Kaiser 60 Applies a Kaiser window.
Dolph-Chebyshev 61 Applies a Dolph-Chebyshev window.
Gaussian 62 Applies a Gaussian window.
Force 64 Applies a Force window.
Exponential 65 Applies an Exponential window.

Default: Rectangle

## reset

A Boolean that specifies whether to reset the internal state of the node.

 True Resets the internal state of the node. False Does not reset the internal state of the node.

This input is available only if you wire a double-precision, floating-point number to signal x or signal y.

Default: False

## signal x

First input signal.

This input accepts the following data types:

• Waveform
• Waveform in complex double-precision, floating-point numbers
• Double-precision, floating-point number
• 1D array of double-precision, floating-point numbers
• 1D array of complex double-precision, floating-point numbers

## signal y

Second input signal.

This input accepts the following data types:

• Waveform
• Waveform in complex double-precision, floating-point numbers
• Double-precision, floating-point number
• 1D array of double-precision, floating-point numbers
• 1D array of complex double-precision, floating-point numbers

## sample length

Length of each set of data. The node performs computation for each set of data.

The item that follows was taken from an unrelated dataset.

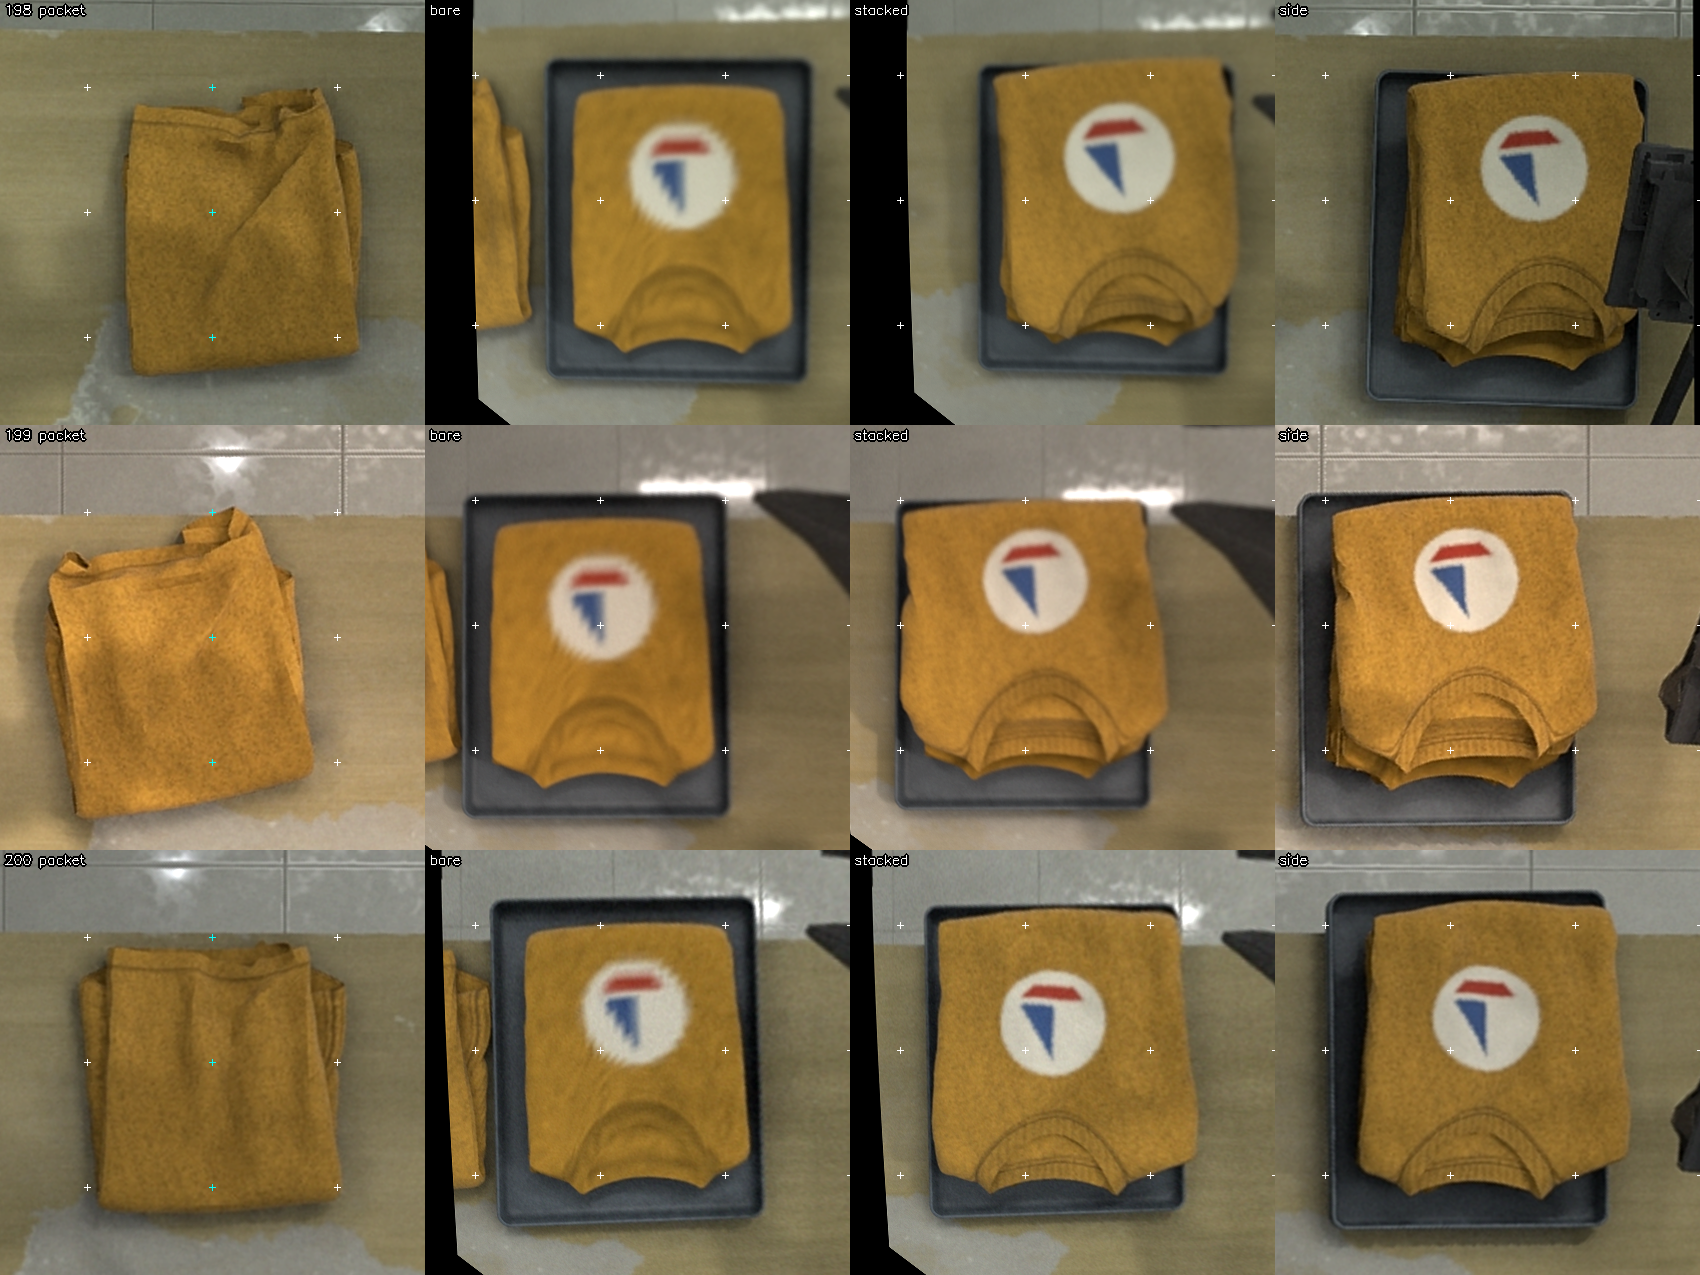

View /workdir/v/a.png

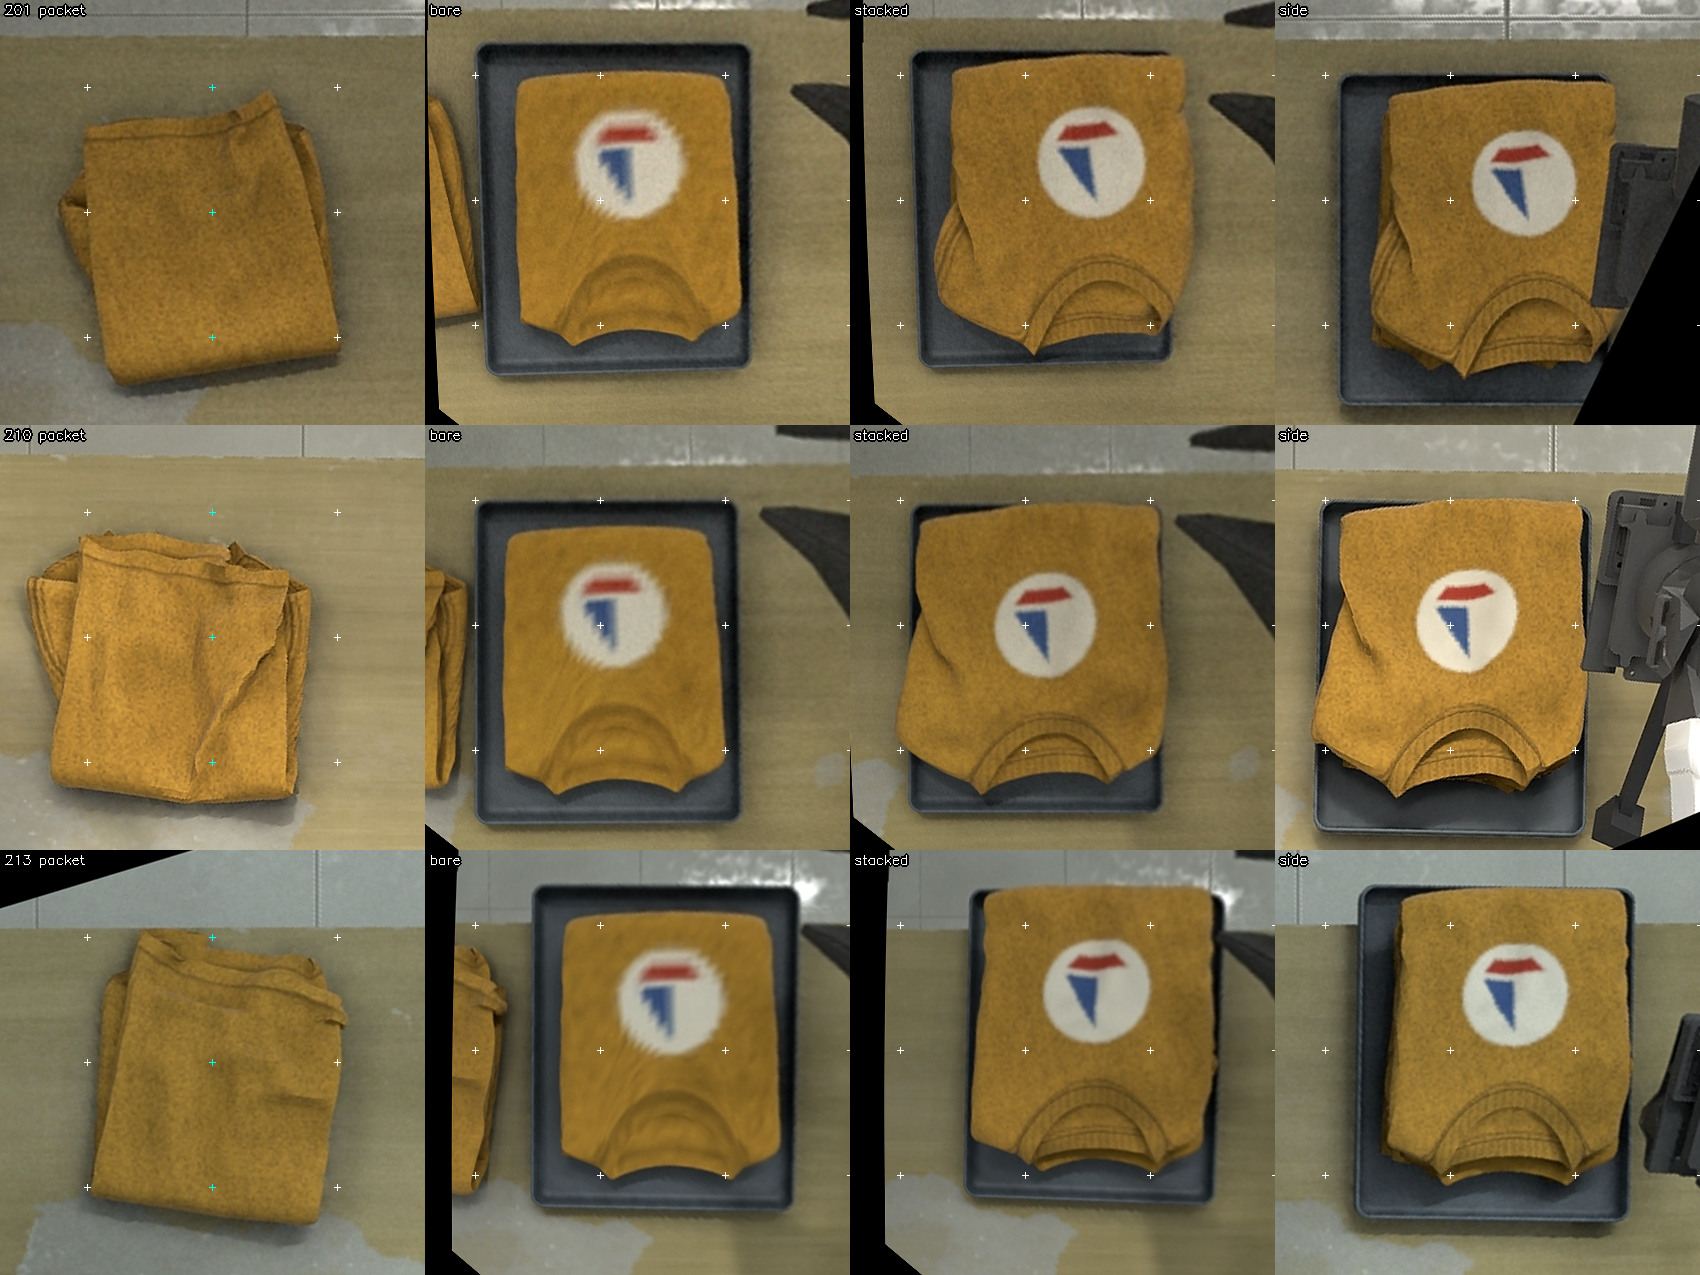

sample length must be greater than zero.

This input is available only if you wire a double-precision, floating-point number to signal x or signal y.

Default: 100

## error in

Error conditions that occur before this node runs.

The node responds to this input according to standard error behavior.

Standard Error Behavior

Many nodes provide an error in input and an error out output so that the node can respond to and communicate errors that occur while code is running. The value of error in specifies whether an error occurred before the node runs. Most nodes respond to values of error in in a standard, predictable way.

error in does not contain an error error in contains an error
If no error occurred before the node runs, the node begins execution normally.

If no error occurs while the node runs, it returns no error. If an error does occur while the node runs, it returns that error information as error out.

If an error occurred before the node runs, the node does not execute. Instead, it returns the error in value as error out.

Default: No error

## dt

Sample period of the time-domain signal in seconds.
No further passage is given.